# Direct sums and prime numbers

In my linear algebra class today, I was reminded of an episode of Code Lyoko, where Aelita gives a rather odd definition for a pair of prime numbers.

http://youtu.be/wvwSaKaz4is?t=9m41s

A pair of prime numbers occurs when their highest common denominator is one. In a principal ring, it's equivalent to the fact that their direct sum is equal to one, but of course, with a non principal factorial ring, that is not the case.

What does this even mean? Can I perform a direct sum on two integers yielding another integer that is different from regular addition?
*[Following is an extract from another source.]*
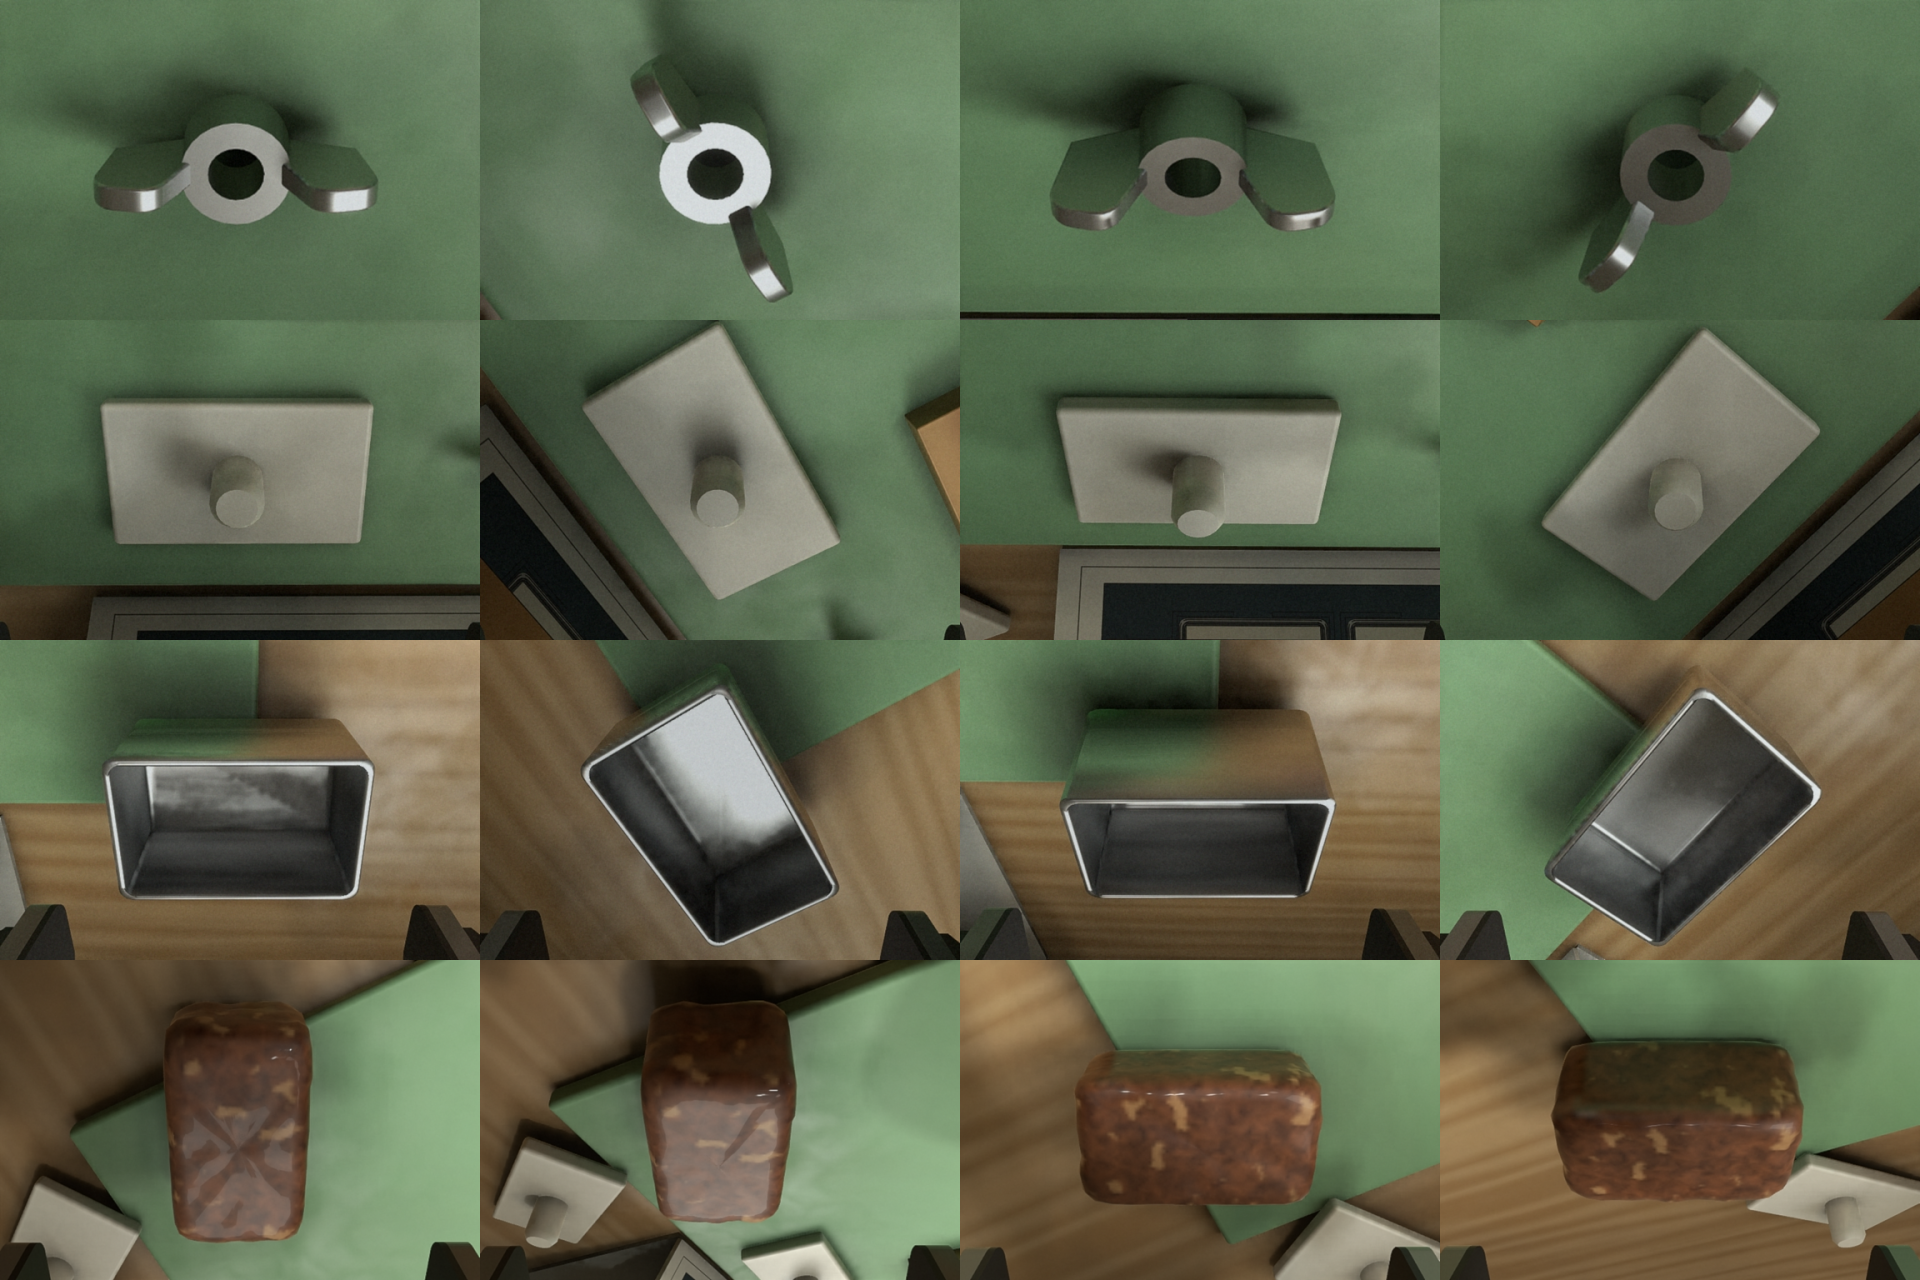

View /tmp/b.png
• I think it refers to direct sum of prime ideals. In a PID distinct primes are comaximal meaning $P+Q=R$ which is the same is there exists $p+q=1$ for $p\in P$ and $q\in Q$. Furthermore since a the ideal structure of a PID is in bijective correspondence of the ring, people often refer to prime ideals as just primes. – TheNumber23 Sep 20 '13 at 5:18
• At best that is not the definition of a pair of prime numbers, but of a pair of relatively prime numbers, which is a quite different condition (and which cannot be used to define prime numbers). Also one does not take a direct sum of numbers, but maybe of prime ideals or such (hard to guess from the citation). So it would be best to just forget that nonsensical phrase. – Marc van Leeuwen Sep 20 '13 at 5:25

There is a vague allusion to the fact that in a factorial ring (or more generally a gcd ring) two elements $a,b$ are relatively prime (or coprime; by definition this means thay have no non-invertible common divisors) if and only if their greatest common divisor is $1$, and that (only) in a principal ideal domain this is equivalent to being able to write $1$ as $1=sa+tb$, a sum of multiples of $a~$and$~b$. "Highest common denominator" is nonsense, born of confusion between "highest common factor" (a synonym for gretest common divisor) and "lowest common denominator".
It takes some effort to find any link with direct sums at all. It is a fact however that in modules over a principal ideal domain, the submodule of elements with $ab$-torsion (those becoming zero when multiplied by $ab$) can be decomposed as a direct sum of the submodules of elements with $a$-torsion and with $b$-torsion if $a$ and $b$ are relatively prime, and that a Bezout relation $1=sa+tb$ is instrumental in proving this.